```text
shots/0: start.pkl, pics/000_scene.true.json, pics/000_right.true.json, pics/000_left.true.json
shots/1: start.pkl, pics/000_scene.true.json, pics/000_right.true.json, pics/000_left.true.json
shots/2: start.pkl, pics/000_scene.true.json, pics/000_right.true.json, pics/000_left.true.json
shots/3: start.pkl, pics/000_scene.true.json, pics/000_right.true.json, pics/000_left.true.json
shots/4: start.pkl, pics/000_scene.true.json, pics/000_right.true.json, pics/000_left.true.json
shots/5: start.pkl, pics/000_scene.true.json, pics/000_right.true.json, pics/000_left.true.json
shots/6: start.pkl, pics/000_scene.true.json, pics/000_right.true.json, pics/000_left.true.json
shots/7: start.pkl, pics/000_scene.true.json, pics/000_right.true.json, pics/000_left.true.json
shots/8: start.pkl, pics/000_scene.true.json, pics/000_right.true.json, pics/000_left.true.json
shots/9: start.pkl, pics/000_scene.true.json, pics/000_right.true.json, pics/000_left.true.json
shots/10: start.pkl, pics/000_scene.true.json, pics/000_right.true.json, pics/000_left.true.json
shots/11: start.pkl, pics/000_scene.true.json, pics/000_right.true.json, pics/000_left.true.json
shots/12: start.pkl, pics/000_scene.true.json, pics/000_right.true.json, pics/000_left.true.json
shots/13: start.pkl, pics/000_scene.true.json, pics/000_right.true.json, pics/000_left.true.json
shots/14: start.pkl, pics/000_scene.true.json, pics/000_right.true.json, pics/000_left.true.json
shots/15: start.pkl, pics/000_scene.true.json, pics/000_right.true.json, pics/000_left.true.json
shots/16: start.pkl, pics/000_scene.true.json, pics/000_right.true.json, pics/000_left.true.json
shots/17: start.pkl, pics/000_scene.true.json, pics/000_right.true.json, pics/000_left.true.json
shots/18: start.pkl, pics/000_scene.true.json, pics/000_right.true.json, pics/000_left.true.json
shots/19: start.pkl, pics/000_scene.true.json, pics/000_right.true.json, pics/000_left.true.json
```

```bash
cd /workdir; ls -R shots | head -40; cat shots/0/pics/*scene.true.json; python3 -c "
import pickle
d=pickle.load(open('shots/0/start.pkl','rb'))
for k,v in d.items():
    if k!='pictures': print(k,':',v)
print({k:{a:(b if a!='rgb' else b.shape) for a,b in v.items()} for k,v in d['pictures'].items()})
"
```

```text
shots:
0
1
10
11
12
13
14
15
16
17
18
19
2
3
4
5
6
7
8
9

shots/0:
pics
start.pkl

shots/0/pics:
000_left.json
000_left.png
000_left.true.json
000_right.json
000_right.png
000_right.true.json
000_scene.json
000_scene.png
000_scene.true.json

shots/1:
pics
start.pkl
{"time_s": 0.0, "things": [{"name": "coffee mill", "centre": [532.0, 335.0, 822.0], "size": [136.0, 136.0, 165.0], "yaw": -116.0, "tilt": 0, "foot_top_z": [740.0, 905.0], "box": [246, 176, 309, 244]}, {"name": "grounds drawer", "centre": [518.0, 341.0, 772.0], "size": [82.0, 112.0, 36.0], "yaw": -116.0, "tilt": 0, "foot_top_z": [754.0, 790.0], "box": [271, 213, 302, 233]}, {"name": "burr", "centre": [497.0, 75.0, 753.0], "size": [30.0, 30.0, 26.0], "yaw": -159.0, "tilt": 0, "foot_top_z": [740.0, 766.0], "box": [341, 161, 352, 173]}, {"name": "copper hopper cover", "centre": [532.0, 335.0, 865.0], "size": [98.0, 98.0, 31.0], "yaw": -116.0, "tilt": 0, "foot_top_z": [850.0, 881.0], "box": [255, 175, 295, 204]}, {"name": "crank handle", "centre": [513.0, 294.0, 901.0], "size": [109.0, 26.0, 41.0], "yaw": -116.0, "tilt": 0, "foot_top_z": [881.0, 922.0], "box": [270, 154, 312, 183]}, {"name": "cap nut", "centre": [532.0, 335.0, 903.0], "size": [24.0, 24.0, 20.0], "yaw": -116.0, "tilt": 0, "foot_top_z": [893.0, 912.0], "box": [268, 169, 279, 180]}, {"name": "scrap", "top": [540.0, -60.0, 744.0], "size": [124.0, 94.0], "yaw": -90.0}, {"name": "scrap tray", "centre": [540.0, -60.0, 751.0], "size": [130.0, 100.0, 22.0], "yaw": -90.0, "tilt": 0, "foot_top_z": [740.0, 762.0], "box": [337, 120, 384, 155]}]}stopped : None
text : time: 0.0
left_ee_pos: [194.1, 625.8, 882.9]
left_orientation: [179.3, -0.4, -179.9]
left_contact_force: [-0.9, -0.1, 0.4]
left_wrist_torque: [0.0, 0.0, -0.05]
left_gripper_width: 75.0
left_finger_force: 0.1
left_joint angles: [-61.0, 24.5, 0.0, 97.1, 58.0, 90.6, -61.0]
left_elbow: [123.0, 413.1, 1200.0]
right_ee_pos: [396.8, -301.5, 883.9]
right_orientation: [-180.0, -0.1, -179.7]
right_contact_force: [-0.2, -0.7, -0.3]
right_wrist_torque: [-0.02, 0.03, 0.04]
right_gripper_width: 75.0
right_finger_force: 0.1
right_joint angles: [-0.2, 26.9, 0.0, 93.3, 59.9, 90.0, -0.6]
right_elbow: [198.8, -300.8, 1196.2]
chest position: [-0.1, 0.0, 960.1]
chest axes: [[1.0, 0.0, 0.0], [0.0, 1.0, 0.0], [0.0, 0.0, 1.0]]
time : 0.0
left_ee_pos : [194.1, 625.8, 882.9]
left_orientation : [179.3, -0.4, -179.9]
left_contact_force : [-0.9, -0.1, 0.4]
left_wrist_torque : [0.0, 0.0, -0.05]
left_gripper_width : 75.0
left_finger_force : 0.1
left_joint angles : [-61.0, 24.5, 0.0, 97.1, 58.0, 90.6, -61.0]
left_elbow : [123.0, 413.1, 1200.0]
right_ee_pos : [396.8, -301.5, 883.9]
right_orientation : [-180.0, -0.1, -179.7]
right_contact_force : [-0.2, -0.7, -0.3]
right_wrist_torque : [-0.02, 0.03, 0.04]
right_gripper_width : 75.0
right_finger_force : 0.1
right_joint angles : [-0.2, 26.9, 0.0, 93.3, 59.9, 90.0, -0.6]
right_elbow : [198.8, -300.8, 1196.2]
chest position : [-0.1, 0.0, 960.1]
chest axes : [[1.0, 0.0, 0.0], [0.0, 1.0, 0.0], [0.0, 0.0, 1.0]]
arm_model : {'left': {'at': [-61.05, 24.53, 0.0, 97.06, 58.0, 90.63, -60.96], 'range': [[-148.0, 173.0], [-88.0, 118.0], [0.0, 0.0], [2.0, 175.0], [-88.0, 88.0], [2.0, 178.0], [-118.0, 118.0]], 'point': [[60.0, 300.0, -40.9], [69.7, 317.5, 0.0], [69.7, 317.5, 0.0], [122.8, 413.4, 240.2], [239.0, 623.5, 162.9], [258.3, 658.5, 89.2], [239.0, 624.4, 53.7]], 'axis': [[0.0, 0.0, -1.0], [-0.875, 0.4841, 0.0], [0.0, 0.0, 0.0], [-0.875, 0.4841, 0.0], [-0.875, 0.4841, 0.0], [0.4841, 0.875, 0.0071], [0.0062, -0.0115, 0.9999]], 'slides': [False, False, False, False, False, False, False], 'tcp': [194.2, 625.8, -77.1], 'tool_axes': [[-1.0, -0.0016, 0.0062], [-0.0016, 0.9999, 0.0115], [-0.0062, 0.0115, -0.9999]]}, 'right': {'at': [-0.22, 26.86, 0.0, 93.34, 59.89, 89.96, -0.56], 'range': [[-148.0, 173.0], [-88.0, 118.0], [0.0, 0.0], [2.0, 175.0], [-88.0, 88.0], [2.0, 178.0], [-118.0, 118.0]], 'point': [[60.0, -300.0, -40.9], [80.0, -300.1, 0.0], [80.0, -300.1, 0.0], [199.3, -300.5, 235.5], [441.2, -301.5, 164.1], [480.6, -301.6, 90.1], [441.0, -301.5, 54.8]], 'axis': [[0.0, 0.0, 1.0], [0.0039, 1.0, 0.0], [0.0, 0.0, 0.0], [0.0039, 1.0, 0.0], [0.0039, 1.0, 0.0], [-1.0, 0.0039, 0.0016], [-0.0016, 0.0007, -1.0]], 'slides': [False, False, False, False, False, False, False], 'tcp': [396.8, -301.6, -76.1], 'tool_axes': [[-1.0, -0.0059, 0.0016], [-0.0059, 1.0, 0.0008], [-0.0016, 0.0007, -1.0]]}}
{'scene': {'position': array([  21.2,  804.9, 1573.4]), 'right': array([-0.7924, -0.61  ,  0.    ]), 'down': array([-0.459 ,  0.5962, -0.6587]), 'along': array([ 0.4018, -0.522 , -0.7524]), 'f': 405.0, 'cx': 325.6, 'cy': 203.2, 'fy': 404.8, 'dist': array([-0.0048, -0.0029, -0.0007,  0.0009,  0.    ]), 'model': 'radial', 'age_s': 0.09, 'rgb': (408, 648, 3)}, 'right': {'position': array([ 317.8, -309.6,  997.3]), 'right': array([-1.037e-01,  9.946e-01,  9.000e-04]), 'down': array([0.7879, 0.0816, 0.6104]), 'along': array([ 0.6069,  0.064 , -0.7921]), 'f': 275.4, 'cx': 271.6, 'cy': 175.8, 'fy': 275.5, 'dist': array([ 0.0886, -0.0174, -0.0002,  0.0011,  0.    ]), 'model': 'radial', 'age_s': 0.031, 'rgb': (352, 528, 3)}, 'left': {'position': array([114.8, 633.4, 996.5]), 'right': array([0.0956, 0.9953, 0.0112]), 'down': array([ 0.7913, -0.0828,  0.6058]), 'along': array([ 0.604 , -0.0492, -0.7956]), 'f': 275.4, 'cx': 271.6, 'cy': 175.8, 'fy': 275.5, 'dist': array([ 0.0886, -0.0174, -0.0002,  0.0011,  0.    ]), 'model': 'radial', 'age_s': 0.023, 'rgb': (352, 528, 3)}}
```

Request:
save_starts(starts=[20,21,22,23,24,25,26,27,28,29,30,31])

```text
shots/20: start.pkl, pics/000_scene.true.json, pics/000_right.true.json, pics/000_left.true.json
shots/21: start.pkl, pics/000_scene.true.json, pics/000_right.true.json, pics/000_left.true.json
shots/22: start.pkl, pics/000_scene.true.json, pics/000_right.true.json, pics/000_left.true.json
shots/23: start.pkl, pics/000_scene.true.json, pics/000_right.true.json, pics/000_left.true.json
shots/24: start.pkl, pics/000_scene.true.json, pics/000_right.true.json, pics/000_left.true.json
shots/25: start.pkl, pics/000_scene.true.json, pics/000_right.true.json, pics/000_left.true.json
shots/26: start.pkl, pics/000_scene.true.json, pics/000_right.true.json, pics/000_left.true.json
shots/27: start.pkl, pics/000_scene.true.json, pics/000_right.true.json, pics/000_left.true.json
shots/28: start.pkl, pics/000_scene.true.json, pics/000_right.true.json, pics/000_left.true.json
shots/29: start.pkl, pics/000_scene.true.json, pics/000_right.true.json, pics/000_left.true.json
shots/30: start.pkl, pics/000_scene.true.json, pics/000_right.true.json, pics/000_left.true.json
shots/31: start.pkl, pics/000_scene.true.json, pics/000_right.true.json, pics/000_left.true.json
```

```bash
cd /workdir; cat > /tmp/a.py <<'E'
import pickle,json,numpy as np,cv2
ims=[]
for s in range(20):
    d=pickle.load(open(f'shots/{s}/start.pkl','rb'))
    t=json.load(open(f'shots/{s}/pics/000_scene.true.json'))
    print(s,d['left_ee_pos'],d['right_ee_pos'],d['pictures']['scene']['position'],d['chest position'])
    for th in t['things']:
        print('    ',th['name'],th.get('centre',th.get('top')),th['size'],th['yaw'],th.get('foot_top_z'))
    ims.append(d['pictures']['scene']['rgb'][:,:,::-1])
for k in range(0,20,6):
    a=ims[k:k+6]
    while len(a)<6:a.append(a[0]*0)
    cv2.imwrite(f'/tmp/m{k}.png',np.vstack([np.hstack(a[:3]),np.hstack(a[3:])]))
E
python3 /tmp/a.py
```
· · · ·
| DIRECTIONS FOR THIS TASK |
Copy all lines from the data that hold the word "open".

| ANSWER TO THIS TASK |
d=pickle.load(open('shots/0/start.pkl','rb'))
    d=pickle.load(open(f'shots/{s}/start.pkl','rb'))
    t=json.load(open(f'shots/{s}/pics/000_scene.true.json'))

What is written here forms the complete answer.